Leżałam w łóżku z gorączką prawie 39 stopni. Całe ciało bolało, każda kość wydawała się obca. Głowa pulsowała tak mocno, że trudno było nawet otworzyć oczy. W domu nie było żadnych leków, więc z trudem poprosiłam męża, by poszedł do apteki.
— Idź sama — rzucił zirytowany. — Po co marudzisz? Od gorączki nic ci się nie stanie.
Zamknęłam oczy i przyłożyłam zimny kompres do czoła.
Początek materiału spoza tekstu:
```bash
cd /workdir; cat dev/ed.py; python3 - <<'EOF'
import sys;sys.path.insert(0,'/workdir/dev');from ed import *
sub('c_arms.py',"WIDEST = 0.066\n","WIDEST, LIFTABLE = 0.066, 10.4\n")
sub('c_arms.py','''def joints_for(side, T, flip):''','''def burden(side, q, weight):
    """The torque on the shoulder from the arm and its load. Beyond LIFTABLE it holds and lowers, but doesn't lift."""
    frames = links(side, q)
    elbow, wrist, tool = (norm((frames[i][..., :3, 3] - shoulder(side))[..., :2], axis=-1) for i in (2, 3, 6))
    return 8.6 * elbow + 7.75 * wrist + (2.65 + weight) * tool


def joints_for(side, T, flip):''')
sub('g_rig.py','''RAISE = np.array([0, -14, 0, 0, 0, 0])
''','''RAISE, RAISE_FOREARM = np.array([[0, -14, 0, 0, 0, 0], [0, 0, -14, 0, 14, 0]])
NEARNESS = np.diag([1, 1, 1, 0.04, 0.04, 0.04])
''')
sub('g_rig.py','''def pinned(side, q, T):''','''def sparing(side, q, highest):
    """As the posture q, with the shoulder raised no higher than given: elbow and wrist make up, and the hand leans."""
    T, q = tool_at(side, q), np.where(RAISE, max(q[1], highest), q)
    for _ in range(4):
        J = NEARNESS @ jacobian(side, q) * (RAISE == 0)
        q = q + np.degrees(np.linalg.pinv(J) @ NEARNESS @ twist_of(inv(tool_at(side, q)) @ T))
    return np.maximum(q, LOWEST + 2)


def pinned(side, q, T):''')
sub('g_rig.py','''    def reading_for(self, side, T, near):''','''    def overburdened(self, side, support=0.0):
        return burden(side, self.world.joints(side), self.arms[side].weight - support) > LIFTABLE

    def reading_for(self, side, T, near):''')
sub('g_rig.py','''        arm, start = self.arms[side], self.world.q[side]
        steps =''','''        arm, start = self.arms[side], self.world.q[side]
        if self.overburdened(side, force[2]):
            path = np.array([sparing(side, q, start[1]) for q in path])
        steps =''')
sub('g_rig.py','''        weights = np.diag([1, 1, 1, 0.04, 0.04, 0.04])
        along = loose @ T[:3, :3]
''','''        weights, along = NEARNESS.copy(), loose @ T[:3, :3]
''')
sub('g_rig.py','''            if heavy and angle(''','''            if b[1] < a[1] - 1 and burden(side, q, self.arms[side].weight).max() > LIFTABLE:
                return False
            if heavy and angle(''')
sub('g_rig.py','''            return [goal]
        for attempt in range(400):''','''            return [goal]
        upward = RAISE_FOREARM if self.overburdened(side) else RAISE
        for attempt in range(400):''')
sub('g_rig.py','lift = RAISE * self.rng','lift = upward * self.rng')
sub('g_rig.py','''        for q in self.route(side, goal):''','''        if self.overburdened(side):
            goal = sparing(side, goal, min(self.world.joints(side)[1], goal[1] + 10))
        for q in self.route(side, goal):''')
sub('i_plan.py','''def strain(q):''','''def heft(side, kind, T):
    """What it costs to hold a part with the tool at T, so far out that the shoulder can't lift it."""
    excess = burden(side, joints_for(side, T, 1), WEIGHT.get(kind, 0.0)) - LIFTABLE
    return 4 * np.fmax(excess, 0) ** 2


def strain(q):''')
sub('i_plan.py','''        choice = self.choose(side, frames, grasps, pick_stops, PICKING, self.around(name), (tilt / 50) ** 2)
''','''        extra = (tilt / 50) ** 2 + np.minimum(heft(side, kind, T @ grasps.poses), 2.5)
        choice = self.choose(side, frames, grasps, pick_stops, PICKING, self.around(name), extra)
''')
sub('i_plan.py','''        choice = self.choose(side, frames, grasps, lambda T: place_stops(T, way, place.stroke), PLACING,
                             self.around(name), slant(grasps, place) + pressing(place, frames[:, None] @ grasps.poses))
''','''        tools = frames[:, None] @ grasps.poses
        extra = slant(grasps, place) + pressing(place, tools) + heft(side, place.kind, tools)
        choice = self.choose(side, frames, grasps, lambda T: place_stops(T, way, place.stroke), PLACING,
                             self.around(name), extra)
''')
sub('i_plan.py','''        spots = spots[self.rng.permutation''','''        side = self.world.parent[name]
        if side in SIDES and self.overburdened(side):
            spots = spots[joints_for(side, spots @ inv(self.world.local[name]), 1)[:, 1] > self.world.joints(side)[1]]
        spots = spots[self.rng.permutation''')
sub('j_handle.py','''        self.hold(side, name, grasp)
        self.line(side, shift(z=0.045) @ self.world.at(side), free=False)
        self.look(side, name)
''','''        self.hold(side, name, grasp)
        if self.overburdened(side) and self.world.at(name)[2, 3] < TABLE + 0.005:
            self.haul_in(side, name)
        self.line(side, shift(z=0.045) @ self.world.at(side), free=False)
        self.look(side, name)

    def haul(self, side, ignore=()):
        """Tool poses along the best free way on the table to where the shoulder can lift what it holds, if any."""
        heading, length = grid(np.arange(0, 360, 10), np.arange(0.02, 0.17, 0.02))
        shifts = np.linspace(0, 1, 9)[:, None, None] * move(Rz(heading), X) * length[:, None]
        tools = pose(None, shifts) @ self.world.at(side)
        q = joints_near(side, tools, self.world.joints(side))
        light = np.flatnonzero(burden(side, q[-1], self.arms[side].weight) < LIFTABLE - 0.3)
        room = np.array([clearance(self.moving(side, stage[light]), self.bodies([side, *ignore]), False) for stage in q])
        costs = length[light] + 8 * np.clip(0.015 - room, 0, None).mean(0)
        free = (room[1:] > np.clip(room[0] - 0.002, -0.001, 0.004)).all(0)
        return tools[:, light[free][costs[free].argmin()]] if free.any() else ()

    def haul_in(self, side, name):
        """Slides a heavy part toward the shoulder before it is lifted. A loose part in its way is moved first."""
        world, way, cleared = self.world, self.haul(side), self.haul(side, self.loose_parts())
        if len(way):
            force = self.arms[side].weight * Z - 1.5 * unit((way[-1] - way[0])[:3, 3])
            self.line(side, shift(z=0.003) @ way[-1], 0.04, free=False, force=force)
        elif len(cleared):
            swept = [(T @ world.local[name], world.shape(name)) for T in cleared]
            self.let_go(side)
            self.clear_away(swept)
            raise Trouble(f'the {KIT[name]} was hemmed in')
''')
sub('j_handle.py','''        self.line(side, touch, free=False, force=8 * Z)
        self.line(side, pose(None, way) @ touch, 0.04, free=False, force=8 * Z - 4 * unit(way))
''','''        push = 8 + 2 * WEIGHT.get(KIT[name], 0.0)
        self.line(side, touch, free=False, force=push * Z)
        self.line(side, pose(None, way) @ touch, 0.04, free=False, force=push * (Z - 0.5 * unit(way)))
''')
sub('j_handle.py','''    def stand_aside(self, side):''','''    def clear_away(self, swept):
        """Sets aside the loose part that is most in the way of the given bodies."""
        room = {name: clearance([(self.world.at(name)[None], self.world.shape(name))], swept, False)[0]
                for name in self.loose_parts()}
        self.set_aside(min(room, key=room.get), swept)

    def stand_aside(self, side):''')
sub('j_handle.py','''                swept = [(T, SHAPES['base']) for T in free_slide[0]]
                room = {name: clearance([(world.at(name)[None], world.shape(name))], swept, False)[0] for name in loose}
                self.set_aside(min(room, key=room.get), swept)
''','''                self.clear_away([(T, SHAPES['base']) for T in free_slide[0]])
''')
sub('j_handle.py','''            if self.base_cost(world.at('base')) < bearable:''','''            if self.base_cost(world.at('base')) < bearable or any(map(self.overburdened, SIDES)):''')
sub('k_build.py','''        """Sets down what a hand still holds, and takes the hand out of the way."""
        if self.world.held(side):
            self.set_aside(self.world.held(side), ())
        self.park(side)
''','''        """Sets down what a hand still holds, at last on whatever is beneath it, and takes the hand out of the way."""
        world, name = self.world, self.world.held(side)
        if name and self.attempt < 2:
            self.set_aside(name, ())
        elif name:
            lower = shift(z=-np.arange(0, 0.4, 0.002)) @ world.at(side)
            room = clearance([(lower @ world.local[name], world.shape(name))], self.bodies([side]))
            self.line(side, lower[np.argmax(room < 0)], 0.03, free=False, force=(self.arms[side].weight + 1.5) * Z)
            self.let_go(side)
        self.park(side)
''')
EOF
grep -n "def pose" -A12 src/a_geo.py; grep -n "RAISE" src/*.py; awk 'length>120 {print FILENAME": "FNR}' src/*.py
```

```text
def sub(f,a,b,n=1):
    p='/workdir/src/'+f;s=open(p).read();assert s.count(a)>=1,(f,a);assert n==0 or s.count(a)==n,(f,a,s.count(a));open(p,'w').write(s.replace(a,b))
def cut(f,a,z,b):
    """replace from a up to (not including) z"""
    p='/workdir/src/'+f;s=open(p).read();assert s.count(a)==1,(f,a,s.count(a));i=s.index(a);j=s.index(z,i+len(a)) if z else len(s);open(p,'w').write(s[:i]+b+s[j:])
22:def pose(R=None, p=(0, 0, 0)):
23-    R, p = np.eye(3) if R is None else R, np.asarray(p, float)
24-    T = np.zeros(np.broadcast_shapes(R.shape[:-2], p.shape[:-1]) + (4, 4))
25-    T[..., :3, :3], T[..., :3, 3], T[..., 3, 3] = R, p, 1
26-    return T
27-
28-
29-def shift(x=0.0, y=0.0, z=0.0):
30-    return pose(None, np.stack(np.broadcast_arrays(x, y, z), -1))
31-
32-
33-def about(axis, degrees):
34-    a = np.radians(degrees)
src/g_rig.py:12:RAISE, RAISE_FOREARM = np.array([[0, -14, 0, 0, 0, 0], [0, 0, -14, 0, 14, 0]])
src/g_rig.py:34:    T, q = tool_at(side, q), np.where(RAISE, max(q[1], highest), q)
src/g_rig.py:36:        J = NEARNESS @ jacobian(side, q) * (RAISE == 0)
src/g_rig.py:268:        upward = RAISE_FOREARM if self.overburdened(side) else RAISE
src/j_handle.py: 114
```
Ból nie pozwalał mi nawet wstać. Czekałam cierpliwie, mając nadzieję, że gorączka sama opadnie.
Nagle do pokoju wszedł mój mąż.
— To co, przez cały dzień nic nie ugotowałaś? — jego głos brzmiał wymagająco i ostro.
— Nie, mam gorączkę, ciężko mi nawet wstać — odpowiedziałam cicho.
— A to nic, że wróciłem głodny z pracy? Nie chcesz mnie nakarmić?
— Jeśli pójdziesz do apteki po lekarstwa, będę mogła wstać i przygotować kolację — próbowałam wyjaśnić.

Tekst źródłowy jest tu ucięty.